Sentachan Mine
- Interactive map of Sentachan Mine
- Location: Sentachan, Sakha Republic, Russia; 66°27′54″N 136°55′03″E﻿ / ﻿66.465°N 136.9175°E;
- Products: Antimony, gold
- Opened: 1989
- Company: GeoProMining

= Sentachan Mine =

Mine in Sakha Republic, Russia

The Sentachan Mine is an antimony and gold mine in the Sakha Republic, Russia. It is estimated that more than 110000 tonne of the ore remains, with around 20 to 25 percent antimony content as well as gold, silver and arsenic. The deposit at Sentachan was discovered in the 1960s and open-pit mining began in 1989; underground mining has been done since the late 1990s. In the 2020s, work was carried out to construct an ore processing plant on the site.

==Ore==
The antimony-bearing ore deposit at Sentachan is an offshoot of the Sarylakh deposit, located around 400 km to the south-southeast. The quartz-stibnite lodes were deposited in hydrothermal veins up to 6 m thick. The veins are held within Triassic sedimentary rock beds (sandstones, siltstones and shales), with granite inclusions. The geology shows that the area was subject to volcanic activity.

The Sentachan deposit, taken with the Sarylakh ores, is the largest antimony deposit in Russia, comprising perhaps 5% of the world antimony supply. Estimates of quantity and quality of the ore remaining at Sentachan vary between 110000 tonne and 180000 tonne and an antimony content of between 20 and 25%. The gold content of the ore has been estimated at between 32 and 38.2 grams per tonne and the silver content at 13.4 grams per tonne. The deposits also contain harmful quantities of arsenic.

==Extraction==
The ore deposits were discovered in the 1960s and extraction began at Sentachan in 1989. Initially the ore was removed by open-pit mining at some point between 1997 and 2000 extraction switched to underground mining.

The Sentachan and Sarylakh mines are the only two locations in Russia that extract antimony. The mineral rights to both are owned by GeoProMining; the Sentachan mine is operated by the company's Zvezda & Sarylakh subsidiary. By 2015 the two mines were the main suppliers of antimony to the Commonwealth of Independent States; gold was extracted as a by-product. In 2000 it was estimated that there remained sufficient ore to continue extraction at Sentachan for another 30 years.

In 2016 the industry news site Mining.com ranked Sentachan as the second coldest operational mine in the world with a minimum average temperature of -45.8 C. The site lies 700 km from the nearest town and in 2013 was reported as being accessible only by helicopter and, in the winter (February to April), by ice road. The ice road runs along the Elgi and Adycha rivers and is used to transport ore from the mine, and to bring in diesel and other supplies. It was reported that milder winters were threatening the continued use of the ice road.

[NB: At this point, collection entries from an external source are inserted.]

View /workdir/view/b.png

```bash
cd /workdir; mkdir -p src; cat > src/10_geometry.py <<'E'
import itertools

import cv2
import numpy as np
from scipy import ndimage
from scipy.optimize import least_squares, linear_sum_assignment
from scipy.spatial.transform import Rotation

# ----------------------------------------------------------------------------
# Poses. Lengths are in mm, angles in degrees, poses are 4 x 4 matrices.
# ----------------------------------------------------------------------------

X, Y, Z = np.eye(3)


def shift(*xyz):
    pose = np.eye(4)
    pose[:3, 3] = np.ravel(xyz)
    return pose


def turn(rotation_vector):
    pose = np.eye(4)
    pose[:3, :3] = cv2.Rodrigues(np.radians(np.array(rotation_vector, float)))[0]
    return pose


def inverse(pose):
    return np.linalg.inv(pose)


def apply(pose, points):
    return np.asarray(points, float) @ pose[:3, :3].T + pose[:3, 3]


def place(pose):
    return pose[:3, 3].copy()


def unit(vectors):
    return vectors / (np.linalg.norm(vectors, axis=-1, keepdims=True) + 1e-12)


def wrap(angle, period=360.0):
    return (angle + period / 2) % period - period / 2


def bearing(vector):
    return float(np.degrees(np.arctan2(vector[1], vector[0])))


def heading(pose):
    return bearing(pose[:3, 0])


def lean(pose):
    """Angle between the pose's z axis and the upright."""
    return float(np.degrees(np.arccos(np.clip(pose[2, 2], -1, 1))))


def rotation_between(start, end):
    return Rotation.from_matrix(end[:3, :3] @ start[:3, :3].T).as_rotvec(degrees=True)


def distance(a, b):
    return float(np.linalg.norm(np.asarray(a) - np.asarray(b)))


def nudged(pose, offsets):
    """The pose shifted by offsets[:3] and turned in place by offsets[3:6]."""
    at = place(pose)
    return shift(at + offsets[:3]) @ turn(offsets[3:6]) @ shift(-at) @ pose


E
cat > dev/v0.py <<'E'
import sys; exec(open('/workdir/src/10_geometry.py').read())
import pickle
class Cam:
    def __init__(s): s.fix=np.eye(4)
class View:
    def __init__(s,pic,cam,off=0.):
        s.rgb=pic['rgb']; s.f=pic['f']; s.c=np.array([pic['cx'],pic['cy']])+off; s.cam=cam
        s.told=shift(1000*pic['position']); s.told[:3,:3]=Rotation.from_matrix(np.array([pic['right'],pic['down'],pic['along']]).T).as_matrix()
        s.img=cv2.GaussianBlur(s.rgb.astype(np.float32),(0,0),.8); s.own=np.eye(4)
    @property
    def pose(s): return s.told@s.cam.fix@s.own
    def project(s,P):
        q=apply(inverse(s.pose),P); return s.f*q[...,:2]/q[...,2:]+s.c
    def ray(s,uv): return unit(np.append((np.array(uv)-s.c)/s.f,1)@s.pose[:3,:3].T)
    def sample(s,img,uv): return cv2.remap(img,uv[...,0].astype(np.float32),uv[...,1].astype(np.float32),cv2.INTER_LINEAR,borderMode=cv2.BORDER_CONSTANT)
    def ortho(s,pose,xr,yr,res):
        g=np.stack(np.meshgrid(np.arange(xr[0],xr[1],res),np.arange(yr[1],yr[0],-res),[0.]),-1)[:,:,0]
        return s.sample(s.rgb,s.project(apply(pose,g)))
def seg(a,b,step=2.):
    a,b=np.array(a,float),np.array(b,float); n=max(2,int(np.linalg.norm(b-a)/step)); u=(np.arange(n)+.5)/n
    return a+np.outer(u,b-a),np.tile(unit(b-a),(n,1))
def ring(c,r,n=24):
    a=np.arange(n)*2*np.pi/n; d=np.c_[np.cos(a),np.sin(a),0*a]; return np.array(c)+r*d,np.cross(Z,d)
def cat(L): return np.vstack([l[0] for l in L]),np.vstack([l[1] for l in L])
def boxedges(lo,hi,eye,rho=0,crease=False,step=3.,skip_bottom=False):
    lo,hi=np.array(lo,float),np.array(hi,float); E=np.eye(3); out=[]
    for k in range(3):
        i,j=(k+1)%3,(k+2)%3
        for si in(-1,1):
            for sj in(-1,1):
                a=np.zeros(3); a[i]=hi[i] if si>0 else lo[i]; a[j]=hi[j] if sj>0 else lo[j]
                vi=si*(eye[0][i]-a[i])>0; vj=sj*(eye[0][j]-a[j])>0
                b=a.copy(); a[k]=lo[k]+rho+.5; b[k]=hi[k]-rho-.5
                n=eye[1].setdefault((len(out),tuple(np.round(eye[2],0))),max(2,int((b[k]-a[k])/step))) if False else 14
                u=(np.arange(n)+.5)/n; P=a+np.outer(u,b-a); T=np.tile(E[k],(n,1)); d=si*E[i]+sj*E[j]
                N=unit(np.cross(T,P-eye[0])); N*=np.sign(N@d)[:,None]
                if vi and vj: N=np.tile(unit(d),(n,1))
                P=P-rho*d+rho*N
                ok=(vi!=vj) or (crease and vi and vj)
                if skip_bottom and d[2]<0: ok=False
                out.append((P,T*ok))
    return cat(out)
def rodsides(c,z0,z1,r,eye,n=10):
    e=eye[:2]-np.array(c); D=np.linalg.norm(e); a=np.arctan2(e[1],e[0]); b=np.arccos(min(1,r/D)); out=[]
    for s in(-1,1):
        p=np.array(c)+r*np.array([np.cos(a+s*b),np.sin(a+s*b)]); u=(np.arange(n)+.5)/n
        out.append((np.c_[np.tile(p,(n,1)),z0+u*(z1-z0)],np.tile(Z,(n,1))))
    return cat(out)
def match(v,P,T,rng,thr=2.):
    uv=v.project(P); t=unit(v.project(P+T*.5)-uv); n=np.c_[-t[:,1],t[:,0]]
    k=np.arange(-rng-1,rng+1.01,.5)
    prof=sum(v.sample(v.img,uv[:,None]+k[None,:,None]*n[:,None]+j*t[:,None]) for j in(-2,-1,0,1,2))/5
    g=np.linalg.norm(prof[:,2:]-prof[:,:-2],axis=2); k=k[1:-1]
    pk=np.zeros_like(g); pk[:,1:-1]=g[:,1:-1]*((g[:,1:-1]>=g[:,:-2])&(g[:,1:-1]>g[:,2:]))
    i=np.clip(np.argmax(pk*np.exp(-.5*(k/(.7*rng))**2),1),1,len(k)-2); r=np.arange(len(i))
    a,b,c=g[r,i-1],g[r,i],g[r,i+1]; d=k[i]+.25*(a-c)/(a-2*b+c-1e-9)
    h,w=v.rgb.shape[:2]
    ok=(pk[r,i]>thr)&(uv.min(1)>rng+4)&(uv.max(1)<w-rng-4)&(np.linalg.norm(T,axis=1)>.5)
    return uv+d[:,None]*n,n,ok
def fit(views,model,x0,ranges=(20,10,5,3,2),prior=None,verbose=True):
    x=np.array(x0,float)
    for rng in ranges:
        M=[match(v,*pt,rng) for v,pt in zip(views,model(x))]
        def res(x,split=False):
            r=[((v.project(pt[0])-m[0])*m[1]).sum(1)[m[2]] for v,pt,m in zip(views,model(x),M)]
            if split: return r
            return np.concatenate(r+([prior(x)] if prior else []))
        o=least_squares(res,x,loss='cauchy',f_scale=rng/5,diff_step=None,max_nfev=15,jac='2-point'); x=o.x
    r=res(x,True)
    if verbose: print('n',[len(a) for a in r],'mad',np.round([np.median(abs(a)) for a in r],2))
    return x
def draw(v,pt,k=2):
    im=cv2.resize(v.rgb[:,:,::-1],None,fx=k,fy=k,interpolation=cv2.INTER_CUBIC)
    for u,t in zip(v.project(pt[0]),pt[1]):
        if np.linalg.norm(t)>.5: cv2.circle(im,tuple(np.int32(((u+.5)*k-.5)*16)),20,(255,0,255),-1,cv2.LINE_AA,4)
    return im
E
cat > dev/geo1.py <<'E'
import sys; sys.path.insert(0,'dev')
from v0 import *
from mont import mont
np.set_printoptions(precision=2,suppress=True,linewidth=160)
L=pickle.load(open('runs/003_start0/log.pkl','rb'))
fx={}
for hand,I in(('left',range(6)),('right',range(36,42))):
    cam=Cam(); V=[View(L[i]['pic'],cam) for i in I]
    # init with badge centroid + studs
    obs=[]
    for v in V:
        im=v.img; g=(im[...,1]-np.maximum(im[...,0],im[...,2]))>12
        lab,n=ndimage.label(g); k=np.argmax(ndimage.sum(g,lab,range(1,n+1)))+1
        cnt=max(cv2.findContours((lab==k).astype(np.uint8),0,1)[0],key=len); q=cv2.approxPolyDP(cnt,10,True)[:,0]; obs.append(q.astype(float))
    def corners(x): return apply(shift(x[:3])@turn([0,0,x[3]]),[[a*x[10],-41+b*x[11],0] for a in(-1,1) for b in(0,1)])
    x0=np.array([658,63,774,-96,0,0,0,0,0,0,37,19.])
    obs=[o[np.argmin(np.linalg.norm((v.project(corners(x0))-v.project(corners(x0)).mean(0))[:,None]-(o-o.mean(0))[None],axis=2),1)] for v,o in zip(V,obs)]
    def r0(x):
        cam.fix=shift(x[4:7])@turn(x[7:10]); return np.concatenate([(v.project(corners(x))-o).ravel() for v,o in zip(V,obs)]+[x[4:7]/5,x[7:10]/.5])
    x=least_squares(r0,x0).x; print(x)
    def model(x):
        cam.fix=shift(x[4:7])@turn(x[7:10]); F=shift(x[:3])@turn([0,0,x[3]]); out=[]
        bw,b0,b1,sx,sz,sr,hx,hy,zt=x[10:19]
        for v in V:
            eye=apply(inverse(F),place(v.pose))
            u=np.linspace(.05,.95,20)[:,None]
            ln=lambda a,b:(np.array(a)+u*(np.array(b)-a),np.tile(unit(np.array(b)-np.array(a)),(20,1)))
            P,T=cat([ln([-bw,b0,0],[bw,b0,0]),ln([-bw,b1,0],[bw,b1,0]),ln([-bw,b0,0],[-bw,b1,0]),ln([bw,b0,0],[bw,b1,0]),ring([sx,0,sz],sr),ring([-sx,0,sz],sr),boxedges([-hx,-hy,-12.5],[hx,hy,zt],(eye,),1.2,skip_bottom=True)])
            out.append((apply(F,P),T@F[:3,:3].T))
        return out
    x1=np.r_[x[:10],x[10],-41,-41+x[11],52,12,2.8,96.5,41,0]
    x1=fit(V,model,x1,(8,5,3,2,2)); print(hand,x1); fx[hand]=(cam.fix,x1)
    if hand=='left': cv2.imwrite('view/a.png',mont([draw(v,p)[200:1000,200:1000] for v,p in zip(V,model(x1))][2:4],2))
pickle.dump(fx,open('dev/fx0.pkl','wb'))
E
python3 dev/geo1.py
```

By 2020 Russian billionaire Roman Trotsenko had become an investor in GeoProMining and helped finance a new ore processing plant at Sentachan. This would allow minerals to be extracted on site rather than the ore having to be transported to Sarylakh for processing. In May 2022 a fire broke out at Sentachan which destroyed a dormitory housing construction workers. There were no fatalities or injuries.